The air belongs to everyone. Its quality is a public good. And its protection — from transboundary fires, from industrial emissions, from vehicular pollution — is ultimately a governance responsibility that no amount of individual preparedness can replace.
Quick Reference: Haze Season Household Checklist
- [ ] N95/KN95 masks stocked for all household members (including child sizes)
- [ ] Air conditioning filter cleaned or replaced
- [ ] HEPA air purifier operational in bedroom(s)
- [ ] myAQI app installed and configured with alerts
- [ ] Indoor exercise alternatives planned (workout videos, yoga, indoor gym)
- [ ] Vulnerable family members identified and monitoring plan in place
- [ ] Emergency contacts for GP or clinic saved and accessible
- [ ] Antioxidant-rich foods stocked (fruits, vegetables, green tea)
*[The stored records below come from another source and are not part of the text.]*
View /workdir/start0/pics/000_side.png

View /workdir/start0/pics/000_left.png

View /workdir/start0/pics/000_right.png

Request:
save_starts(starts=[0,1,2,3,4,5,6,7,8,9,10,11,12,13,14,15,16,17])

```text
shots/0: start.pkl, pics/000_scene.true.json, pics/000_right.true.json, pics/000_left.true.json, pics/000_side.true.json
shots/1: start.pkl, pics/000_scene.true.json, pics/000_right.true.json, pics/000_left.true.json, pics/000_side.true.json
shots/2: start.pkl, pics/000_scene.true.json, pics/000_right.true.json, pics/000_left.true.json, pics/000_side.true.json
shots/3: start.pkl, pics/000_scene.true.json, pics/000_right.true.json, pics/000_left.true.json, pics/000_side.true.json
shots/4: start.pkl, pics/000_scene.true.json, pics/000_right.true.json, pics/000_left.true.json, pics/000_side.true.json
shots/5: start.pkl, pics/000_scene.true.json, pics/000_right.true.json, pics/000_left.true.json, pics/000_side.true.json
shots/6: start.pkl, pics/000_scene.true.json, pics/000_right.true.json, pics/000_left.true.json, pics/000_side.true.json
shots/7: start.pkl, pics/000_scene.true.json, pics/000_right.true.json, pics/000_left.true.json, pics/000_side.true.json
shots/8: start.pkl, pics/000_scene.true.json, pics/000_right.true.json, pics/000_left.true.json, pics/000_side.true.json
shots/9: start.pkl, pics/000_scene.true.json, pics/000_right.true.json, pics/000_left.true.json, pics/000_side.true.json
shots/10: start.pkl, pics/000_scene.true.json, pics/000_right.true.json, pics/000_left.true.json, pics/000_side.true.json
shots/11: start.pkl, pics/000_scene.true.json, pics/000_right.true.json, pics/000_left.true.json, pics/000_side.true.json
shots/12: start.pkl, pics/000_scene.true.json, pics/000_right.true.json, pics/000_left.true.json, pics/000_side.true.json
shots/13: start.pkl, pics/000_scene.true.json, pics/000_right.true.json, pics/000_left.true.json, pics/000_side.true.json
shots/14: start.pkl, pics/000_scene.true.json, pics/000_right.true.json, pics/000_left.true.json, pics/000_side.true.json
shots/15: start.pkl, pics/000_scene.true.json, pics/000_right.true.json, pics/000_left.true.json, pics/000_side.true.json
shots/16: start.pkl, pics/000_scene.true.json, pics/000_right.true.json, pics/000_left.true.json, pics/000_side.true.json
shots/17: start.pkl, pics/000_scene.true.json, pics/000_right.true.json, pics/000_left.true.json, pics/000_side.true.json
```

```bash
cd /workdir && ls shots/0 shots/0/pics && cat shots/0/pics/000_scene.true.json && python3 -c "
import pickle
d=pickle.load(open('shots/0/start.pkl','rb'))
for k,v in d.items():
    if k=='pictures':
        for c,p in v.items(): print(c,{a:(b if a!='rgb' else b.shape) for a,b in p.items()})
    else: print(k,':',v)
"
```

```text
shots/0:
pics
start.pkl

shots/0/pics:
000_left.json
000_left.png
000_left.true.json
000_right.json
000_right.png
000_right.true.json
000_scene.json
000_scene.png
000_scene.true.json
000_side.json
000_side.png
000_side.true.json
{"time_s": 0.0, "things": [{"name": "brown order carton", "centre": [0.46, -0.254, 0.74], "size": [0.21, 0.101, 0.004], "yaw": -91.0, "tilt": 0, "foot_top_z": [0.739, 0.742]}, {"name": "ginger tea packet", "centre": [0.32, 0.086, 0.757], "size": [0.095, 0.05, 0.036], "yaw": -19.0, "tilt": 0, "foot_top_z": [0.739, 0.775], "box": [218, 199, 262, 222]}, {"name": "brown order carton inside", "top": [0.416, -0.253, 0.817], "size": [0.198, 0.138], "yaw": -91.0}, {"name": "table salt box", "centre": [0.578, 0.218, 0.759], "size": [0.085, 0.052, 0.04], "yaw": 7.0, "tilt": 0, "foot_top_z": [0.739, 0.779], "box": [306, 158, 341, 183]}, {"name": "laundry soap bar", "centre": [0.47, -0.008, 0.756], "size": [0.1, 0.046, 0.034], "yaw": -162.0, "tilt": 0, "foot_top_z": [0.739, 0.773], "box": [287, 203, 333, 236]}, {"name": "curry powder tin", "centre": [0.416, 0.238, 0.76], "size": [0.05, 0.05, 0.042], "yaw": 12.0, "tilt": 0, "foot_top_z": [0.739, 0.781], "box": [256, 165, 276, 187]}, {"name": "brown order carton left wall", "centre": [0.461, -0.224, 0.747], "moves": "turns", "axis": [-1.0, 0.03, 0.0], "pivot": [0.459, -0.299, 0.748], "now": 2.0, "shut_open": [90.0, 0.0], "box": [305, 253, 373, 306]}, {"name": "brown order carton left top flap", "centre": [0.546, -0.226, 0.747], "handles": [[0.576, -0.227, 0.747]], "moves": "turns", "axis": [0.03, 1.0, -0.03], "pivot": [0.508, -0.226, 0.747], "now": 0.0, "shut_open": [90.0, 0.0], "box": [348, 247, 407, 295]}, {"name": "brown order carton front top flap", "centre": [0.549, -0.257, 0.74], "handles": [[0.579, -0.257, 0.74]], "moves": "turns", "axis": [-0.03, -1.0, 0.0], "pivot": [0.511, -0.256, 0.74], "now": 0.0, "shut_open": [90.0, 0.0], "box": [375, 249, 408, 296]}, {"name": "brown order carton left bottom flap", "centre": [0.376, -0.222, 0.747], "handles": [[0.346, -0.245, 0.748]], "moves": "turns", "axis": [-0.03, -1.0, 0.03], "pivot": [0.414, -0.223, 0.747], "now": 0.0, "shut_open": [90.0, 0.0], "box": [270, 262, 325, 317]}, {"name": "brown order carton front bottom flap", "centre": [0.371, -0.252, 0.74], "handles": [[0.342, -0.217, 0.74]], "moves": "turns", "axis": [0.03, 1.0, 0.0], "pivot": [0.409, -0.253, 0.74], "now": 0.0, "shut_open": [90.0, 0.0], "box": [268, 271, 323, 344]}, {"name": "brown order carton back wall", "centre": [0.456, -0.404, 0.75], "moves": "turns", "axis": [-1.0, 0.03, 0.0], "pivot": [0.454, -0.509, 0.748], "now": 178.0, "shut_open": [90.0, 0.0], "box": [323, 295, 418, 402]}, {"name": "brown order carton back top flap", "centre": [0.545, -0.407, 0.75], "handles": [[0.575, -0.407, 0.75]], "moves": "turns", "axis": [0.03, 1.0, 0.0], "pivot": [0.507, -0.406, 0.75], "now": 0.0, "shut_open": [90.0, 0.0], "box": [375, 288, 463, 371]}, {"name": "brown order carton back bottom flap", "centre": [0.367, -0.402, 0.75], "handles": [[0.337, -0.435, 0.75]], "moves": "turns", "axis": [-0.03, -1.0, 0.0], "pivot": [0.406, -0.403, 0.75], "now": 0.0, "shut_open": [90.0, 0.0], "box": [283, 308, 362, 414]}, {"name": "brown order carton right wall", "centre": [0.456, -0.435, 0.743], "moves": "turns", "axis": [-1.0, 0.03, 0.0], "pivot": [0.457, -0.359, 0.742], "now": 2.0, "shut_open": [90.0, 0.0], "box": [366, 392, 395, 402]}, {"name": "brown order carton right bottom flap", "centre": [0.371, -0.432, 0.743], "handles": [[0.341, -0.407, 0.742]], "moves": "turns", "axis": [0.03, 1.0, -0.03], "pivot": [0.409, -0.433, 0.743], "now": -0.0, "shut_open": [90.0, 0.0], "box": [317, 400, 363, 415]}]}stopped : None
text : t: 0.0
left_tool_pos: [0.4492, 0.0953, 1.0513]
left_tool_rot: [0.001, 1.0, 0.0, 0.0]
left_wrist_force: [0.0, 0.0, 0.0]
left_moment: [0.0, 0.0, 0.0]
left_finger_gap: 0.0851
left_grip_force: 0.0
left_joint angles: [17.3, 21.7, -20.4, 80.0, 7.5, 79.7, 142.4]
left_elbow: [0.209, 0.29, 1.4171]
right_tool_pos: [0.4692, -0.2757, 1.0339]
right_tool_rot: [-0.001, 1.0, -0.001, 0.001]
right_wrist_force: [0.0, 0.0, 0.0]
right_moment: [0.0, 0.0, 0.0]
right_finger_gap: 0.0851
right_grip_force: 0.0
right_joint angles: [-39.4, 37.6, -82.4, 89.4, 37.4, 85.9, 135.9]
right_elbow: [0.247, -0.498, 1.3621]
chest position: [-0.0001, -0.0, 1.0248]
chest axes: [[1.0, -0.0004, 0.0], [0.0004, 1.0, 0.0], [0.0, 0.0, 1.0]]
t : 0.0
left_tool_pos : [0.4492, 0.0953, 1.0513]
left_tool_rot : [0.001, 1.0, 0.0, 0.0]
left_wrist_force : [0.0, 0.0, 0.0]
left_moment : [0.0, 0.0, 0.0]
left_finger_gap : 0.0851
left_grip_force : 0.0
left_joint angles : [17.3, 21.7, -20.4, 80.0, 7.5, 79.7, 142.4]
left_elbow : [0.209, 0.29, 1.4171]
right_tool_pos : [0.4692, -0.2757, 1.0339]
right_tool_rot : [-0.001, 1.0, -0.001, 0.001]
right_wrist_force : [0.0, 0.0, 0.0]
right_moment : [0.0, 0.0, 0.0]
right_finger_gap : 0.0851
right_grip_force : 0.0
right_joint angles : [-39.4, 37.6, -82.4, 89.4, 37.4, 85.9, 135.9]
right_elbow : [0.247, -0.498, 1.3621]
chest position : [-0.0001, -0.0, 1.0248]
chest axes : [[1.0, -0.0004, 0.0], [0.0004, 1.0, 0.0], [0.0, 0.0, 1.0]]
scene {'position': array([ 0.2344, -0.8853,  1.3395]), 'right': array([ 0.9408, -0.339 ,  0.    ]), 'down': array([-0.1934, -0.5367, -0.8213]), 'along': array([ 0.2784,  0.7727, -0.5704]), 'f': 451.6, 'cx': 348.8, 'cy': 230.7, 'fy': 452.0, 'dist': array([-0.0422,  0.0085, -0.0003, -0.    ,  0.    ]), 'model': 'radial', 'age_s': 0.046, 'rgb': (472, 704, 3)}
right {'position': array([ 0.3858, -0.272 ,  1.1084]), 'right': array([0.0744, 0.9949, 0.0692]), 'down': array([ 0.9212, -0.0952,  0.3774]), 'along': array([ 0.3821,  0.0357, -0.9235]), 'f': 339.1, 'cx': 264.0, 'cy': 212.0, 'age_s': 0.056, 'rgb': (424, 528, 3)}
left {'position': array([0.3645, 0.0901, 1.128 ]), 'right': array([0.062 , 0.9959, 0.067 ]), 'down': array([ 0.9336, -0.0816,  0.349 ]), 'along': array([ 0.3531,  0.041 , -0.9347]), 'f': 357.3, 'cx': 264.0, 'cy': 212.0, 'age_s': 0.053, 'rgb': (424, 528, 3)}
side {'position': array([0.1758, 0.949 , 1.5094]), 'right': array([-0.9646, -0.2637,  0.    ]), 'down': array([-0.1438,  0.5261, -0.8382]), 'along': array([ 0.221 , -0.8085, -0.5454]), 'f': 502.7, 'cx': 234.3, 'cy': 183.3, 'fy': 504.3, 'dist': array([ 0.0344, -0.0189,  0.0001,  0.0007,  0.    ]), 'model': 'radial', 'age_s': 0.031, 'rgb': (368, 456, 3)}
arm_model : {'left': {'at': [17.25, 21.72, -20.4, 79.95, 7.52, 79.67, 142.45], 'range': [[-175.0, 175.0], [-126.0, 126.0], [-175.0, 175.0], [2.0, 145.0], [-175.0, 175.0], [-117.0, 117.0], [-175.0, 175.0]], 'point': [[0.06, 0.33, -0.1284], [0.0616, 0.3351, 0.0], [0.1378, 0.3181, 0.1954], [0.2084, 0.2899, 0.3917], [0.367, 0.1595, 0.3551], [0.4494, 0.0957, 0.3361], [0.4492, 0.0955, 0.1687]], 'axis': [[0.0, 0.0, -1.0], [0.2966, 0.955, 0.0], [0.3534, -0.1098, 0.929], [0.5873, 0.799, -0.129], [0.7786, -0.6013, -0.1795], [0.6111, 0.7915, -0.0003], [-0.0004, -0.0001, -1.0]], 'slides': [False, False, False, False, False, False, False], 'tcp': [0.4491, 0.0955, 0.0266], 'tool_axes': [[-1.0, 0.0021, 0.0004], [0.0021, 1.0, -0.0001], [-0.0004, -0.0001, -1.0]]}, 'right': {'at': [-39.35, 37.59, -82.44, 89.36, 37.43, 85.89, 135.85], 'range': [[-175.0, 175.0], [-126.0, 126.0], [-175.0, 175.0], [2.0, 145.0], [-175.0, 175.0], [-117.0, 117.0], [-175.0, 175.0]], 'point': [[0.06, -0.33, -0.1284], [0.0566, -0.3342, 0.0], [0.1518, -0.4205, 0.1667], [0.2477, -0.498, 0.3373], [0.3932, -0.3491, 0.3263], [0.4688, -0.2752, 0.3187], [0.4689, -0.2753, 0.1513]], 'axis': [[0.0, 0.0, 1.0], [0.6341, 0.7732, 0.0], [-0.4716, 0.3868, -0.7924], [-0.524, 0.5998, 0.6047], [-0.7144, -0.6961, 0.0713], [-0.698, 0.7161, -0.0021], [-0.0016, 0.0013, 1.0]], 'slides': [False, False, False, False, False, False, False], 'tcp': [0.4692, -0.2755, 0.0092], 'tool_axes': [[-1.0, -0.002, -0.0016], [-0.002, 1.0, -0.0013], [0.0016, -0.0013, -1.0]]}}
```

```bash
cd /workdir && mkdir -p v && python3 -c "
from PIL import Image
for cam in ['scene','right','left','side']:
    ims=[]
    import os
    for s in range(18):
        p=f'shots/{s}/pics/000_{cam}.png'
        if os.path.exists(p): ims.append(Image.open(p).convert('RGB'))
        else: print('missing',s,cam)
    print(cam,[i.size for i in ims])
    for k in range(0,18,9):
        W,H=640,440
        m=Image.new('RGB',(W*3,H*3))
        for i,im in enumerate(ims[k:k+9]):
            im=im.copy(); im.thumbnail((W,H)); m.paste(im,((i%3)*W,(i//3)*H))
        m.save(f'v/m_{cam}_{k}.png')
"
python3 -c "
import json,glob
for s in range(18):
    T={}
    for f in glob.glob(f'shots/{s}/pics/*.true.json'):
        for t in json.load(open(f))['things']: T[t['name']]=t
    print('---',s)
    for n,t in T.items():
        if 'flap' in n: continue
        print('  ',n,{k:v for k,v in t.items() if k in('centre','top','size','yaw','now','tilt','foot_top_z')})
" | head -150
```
Sources: Greenpeace Malaysia / IQAir 2025 World Air Quality Report (March 2026); Sahani M. et al., “Association Between Southeast Asian Haze and Respiratory Mortality in Klang Valley,” ScienceDaily, 2015; Tajudin M. et al., “Risk of air pollutants on cardiovascular and respiratory diseases in KL,” Ecotoxicology and Environmental Safety, 2019; Nature Scientific Reports, “PM10 and Respiratory Disease Admissions in Peninsula Malaysia During Haze,” September 2024; Manan N. et al., “Economic Cost of the 2013 Haze Episode,” 2018; Department of Environment Malaysia, myAQI; WHO, Ambient Air Quality and Health, 2021.